To conduct our evaluation of existing OLIVE sound models we processed the entire Nixon White House corpus with the algorithm and analyzed many aspects of the resulting labels. Since the corpus had no labels, we created a sampling of the detected sounds and annotated them using the LAS-created InfinityPool labeling application. What we learned was quite disappointing: OLIVE labeled none of the sounds correctly.

Our second evaluation of OLIVE focused on pen-scratching sounds explicitly. To facilitate this, our LAS analysts on the team located 188 examples (approx. 3,600 seconds) of the sound within the Nixon White House recordings. The models we trained on these pen-scratching sounds achieved poor results as well. However, after using standard data augmentation techniques (Python’s Audiomentations package) to increase the pen-scratching label set (over 25-fold) we subsequently greatly improved the accuracy to a level that is probably useful operationally.

Mission Impact

After rigorous evaluation, the SED team determined OLIVE’s accuracy was likely insufficient for mission applications and communicated such to the mission stakeholder/VISTA. As a result, the mission stakeholder was able to reinvest personnel resources, which had been invested in testing OLIVE on mission data, onto other mission priorities.

A Promising Way Forward

After the initial work to determine whether this research was more broadly valuable to analysts and performing evaluation of existing capabilities, our SED team turned its gaze toward the identification andevaluation of other potentially useful machine learning algorithms. We chose to focus first on transfer learning algorithms, specifically experimenting with varied sound embeddings and machine-learning algorithms on open-source, sound-labeled corpora. Not only did we vary the features and algorithms, but we also experimented with variations to the machine-learning parameters. To date we have evaluated openL3 and VGGish embeddings as features for both support vector machines (SVM) and multi layer perceptrons (MLP) using sweep metrics to compare results. The bar chart below shows the best results from the thousands of experiments we performed. The chart plots errors, hence lower numbers are better.

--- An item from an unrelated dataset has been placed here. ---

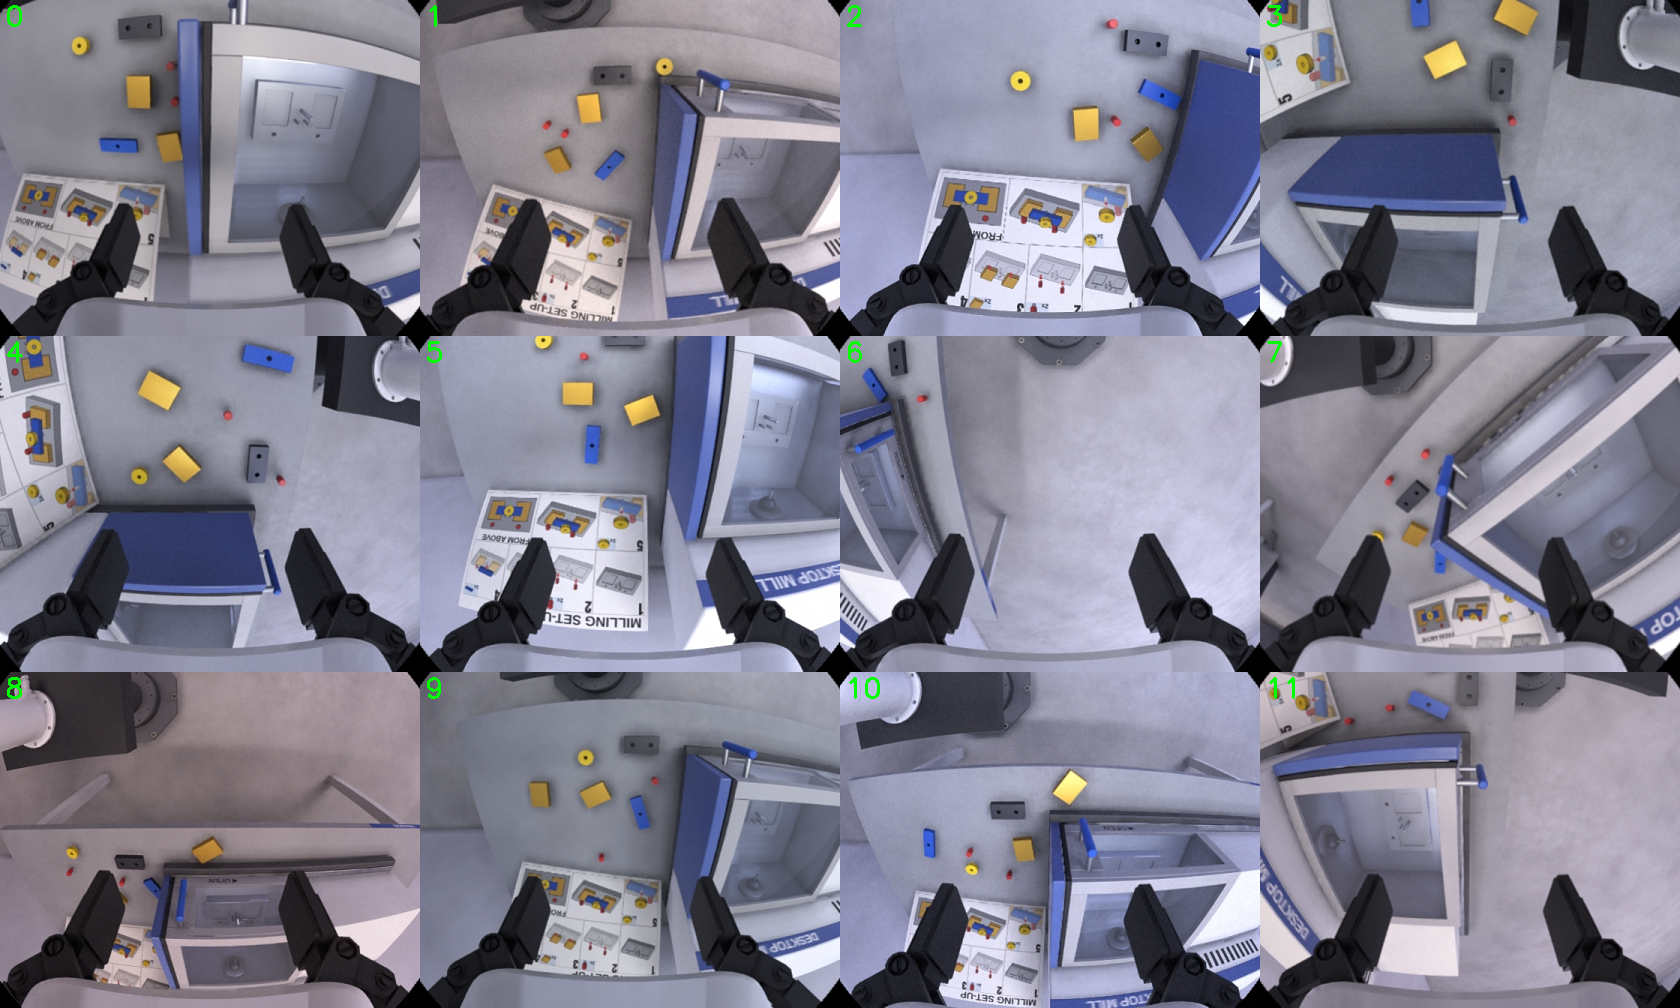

Chart: Each color represents a different algorithm-embedding combination and each group of bars represents a different sweep metric. (“EER” = equal error rate, “PFR@PFA” = the probability of false rejectwhen the probability of false alarm = 10%, “cllr” = calibrated log-likelihood ratio, and “mindcf” = the minimum decision cost function).

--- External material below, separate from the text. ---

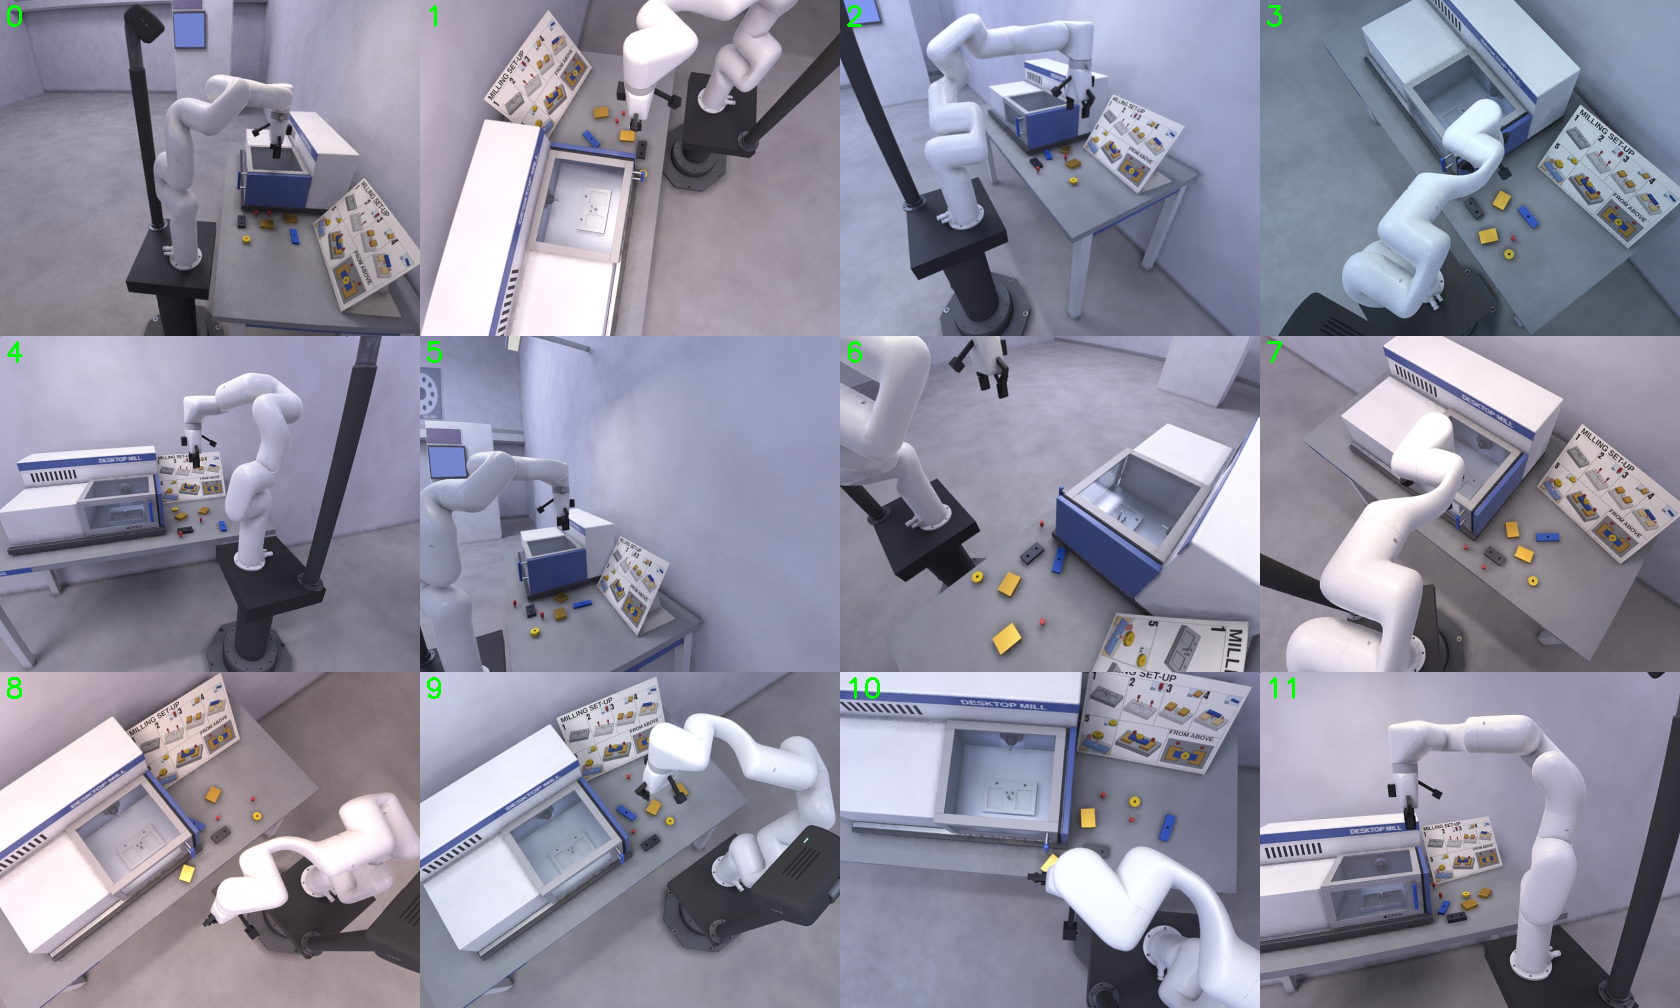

As one can see from the chart, using VGGish embeddings as features to a multi-layer perceptronprovides the lowest error in each of these four metrics. Notably, our research shows that the VGGIsh embeddings and other algorithms are (potentially) sufficiently accurate to identify sound event detection and thus aid mission analysts with content triage.

What’s On the Docket for 2023?

In the coming year our SED team plans to test the promising algorithms and embeddings mentioned above, against mission data. Crucially, we also plan to use language analyst input as a benchmark in determining the utility of said solutions. From there the team will have a better sense of how well said capabilities perform in an operational setting and can reorient as needed. We will also be working with students from North Carolina State University’s College of Design to create user interface prototypes showing how a capability leveraging this technology could be incorporated into language analyst tools. Ultimately, the team’s hope is to provide analysts with a corporate capability that provides something akin to the following: 1) A language analyst finds a non-speech sound of interest and tags that sound → 2) after a reasonable number of samples are collected, the system trains and applies a detection model to promote recordings containing that sound for further review by the analyst.